With Albania and Macedonia undergoing reforms, both countries have long been anticipating the EU Council Meeting of June 28-29 that would decide on whether to open EU accession talks with either. On 26 June, EU Ministers announced after a preparatory meeting in Luxemburg that 72 hours of debate had resulted in the decision to postpone the topic of accession talks to June 2019, given that the EU has not been able to come to a unanimous agreement on the issue.


Are Macedonia and Albania Ready to open accession negotiations?

The issue at hand is that of opening accession negotiations with both Albania and Macedonia. In the course of these negotiations, both countries’ progress would be closely monitored, and actual accession to the European Union would not yet be a given. Currently, two other states in the region – Montenegro and Serbia – are conducting accession negotiations. So far, Albania is undergoing a vetting process that submits judges from all instances to background checks and asset monitoring in order to fight corruption. In an official statement, Michael Roth, Minister of State for Europe at the Federal Foreign Office of Germany, said that he highly appreciated “the efforts undertaken by both Albania and the FYR of Macedonia to strengthen the rule of law, independence of judiciary, fight against corruption.” Johannes Hahn, Commissioner for European Neighborhood Policy and Enlargement Negotiations, emphasized the importance of accession talks, as they would give a “positive signal” to the whole Western Balkan region and reward the countries for their successes, while at the same time guiding them with reform plans.

But although European Parliament Rapporteur on Albania, Knut Fleckenstein (S&D Group in the EP), had previously stated that there is consensus in the European Parliament that preconditions for opening negotiations have been met, and announced his full support until “we are united in the EU”, several EU members do not agree that accession talks are the best way to proceed.  Denmark, France and The Netherlands, for instance, proclaimed that they would veto accession talks at the announced Council Meeting of June 28-29. Dutch Foreign Minister Stef Blok acknowledged that both countries had made “important progress”, but highlighted that ” they are not there yet.”


Specific Conditions for Macedonia

As a result of the preparatory meeting in Luxemburg, the EU member states decided on several key conditions that have to be met in order for accession talks to launch in June 2019. The conditions include active investigations into verdicts in high-level corruption cases as well as reforms in waste management, judiciary, intelligence and security sectors and public administration. The conditions have been called “strict”, and are embedded in a concrete calendar and guidelines.

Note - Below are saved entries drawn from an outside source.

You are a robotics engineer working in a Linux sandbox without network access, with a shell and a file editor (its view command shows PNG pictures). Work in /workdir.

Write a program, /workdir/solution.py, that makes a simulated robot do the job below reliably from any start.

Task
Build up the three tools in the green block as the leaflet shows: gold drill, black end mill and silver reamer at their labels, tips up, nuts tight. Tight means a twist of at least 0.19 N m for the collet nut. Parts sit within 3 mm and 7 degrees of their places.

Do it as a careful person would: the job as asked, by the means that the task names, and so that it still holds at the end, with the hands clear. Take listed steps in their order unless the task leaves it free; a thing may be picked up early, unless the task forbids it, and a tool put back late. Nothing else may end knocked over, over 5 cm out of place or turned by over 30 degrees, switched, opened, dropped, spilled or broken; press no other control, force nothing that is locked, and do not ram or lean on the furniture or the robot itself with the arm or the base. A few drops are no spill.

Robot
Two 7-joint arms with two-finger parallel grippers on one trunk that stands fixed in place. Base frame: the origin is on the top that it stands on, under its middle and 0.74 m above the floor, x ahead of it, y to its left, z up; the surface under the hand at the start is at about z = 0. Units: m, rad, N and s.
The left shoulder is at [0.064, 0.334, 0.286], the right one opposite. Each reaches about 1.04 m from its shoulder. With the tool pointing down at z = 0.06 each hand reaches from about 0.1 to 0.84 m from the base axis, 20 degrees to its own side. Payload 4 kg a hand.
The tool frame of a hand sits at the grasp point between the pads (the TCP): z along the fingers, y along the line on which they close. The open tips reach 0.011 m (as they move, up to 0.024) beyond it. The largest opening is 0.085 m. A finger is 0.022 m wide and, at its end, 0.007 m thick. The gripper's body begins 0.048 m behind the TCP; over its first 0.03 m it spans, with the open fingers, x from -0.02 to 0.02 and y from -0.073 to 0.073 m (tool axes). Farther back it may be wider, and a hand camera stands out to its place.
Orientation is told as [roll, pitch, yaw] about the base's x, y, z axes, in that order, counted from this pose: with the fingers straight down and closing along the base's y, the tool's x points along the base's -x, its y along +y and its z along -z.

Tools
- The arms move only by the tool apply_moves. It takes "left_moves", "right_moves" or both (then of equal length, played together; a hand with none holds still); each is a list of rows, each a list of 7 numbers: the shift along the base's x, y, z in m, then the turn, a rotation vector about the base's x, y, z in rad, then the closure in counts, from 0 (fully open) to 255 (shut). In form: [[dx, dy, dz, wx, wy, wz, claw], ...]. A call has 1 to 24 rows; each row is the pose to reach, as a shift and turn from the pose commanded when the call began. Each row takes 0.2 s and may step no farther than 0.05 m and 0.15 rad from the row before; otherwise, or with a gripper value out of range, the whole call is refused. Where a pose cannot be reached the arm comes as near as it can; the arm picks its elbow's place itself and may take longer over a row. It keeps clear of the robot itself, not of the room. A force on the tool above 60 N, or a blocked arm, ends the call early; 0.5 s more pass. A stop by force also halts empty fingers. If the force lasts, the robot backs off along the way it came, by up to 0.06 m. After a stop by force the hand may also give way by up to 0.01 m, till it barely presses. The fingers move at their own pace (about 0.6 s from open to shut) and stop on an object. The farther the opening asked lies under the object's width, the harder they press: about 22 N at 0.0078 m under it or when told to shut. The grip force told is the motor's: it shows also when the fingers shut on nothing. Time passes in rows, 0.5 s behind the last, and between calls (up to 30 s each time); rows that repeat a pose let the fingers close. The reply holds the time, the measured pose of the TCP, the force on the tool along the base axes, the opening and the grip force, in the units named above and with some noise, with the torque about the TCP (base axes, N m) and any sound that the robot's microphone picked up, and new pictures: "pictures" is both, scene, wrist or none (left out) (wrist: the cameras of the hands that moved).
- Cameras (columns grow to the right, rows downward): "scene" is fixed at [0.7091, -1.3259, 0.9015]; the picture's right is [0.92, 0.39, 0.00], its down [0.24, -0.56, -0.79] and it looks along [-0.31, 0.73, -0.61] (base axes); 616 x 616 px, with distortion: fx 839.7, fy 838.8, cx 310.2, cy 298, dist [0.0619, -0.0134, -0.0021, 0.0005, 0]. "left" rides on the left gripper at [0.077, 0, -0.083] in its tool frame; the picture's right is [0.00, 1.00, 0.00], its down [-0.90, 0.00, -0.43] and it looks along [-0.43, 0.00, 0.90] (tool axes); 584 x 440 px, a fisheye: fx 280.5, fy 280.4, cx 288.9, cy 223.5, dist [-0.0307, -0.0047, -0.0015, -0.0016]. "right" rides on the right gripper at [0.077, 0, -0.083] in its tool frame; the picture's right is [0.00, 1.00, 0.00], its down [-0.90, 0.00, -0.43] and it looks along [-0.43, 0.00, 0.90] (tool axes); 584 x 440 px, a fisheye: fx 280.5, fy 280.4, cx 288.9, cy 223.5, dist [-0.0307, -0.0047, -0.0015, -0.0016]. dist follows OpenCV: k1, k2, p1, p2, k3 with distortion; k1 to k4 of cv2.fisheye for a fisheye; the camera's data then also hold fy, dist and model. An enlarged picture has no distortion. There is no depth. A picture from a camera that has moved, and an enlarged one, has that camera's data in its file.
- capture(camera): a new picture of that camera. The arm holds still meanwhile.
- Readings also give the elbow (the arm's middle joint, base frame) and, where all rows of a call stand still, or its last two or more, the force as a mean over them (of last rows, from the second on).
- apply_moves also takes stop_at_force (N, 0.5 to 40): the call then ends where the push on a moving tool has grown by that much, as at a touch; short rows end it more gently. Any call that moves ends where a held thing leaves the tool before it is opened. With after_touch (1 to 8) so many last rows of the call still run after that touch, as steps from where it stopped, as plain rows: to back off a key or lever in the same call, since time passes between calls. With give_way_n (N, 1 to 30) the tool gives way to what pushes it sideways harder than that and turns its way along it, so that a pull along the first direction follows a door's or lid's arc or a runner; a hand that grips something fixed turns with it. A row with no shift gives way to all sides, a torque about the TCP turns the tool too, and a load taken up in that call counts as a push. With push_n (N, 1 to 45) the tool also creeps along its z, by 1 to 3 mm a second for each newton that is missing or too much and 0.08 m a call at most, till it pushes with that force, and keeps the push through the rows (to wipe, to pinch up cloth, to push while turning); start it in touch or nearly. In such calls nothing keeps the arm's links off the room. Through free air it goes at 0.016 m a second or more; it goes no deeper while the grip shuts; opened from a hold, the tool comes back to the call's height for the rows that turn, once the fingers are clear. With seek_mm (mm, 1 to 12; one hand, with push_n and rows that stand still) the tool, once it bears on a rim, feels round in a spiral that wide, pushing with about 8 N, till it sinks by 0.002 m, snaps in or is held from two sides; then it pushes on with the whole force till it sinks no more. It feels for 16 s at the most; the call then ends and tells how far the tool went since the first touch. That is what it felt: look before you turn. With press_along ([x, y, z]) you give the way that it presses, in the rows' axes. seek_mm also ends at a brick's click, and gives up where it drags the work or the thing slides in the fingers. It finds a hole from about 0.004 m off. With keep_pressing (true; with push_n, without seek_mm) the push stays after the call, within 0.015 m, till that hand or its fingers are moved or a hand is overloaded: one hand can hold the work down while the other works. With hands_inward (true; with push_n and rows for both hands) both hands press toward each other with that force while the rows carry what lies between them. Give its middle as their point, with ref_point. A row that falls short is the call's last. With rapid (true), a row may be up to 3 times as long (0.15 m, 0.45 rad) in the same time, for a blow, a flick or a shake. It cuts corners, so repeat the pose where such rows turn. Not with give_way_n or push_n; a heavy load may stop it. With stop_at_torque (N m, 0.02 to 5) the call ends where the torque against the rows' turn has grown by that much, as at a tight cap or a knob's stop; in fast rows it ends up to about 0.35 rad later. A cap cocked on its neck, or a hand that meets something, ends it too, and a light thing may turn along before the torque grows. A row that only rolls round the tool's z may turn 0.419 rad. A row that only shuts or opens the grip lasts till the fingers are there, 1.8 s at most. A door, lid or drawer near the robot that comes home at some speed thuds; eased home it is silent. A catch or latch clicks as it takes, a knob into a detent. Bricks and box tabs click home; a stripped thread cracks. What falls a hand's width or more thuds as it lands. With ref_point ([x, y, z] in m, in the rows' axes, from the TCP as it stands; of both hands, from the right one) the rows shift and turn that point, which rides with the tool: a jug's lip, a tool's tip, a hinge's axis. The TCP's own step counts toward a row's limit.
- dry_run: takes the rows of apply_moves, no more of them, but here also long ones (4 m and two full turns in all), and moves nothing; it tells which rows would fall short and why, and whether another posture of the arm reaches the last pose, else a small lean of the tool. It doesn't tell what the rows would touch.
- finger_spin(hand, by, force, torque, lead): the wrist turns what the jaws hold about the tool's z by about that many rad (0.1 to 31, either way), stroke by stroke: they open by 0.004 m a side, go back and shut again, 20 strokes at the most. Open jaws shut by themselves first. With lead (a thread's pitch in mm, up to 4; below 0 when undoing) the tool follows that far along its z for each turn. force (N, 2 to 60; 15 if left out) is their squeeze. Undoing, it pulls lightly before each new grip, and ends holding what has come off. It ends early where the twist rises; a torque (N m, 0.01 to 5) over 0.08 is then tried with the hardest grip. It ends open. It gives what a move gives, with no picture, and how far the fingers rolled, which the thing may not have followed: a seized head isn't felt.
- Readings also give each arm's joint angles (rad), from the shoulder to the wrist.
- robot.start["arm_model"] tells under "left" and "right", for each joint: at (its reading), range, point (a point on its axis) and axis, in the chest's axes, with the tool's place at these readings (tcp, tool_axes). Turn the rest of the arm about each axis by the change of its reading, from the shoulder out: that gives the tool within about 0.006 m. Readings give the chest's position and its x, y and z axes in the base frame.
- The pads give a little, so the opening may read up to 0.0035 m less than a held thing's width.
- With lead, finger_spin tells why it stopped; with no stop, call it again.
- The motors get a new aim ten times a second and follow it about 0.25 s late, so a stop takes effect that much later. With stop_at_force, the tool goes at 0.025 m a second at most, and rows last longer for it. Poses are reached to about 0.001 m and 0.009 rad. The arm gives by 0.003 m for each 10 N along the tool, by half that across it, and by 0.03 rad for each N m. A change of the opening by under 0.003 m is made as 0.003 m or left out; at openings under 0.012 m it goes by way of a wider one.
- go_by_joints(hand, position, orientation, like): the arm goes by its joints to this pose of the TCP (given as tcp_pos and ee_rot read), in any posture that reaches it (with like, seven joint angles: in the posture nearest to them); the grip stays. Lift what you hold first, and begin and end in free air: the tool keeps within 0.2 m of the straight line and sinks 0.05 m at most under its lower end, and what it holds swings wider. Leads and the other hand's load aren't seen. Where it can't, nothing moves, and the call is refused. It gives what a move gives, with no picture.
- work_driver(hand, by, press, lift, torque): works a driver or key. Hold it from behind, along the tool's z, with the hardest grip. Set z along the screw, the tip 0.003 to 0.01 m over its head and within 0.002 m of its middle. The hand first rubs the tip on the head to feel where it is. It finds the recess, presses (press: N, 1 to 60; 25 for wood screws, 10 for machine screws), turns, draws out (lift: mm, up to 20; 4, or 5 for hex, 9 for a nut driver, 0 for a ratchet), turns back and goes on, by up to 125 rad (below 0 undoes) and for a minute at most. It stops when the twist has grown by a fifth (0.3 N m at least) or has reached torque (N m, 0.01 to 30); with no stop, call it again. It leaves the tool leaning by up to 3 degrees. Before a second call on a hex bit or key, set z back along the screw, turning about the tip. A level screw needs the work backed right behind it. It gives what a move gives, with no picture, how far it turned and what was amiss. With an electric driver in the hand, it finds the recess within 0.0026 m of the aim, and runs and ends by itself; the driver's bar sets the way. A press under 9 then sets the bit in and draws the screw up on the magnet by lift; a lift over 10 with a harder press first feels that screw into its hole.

The EU pointed out towards Macedonia the importance of implementing the June 12 deal with Greece that settles a 27 year old dispute over the name of Macedonia. Athens and Skopje had agreed on the name Republic of North Macedonia (Severna Makedonija in Macedonian) in a deal that would preserve the Macedonian identity, while making a clear distinction with the Greek province bearing the same name. Greece had previously continuously blocked any efforts of Macedonia to join the EU and NATO. However, Macedonian President Gjorge Ivanov subsequently refused to sign the deal, calling it a “criminal act” that violates the Balkan country’s constitution by making Macedonia dependent on a third party. The deal will now be sent back to the parliament who had previously unanimously agreed to pass it; if parliament again decides to pass the deal, the president cannot veto it a second time. The name deal, however, faces a second hurdle, as it must also be put to a popular referendum. The government had hoped to have a date to open accession negotiations before the referendum takes place in September 2018.  


Mixed Reactions and Interpretation of the Decision

The decision by the EU provoked mixed responses from the Albanian and Macedonian political world. While the heads of state of both governments welcomed the decision and saw it as a “conditional green light”, opposition parties claimed the decision only highlighted the failure of both governments. Albanian President Meta said that the decision must be welcomed with responsibility, and that Albania needs to appreciate the positive will of the European Commission. Through the postponement, Meta said, the EU sends the signal that the doors to the EU remain open, and will be accessible based on clear criteria. Macedonia’s Prime Minister Zoran Zaev agreed, saying the decision offered a major “motivation” for achieving a “European Macedonia” and was thus great news for the country.

Criticism was made public especially in Albania. Democratic Party Chairman Lulzim Basha interpreted the postponement of the decision as a sign that crime and corruption are “holding [Albania] hostage”. In a press release, he warned that “[if] we don’t fight crime and corruption, we will face another negative decision.” Deputy Chairman of the Socialist Movement for Integration, Luan Rama, accused the government for its reaction towards the decision. “Our government has chosen crime,” he said. “The government is making devilish attempts to make it look like a victory, when in reality it is our loss.” When Albanian Prime Minister Rama responded that the opposition were “sadists” by undermining the government for an imaginary failure”, the Deputy Chairman retorted that “blaming the opposition for the EU’s decision is a mockery.”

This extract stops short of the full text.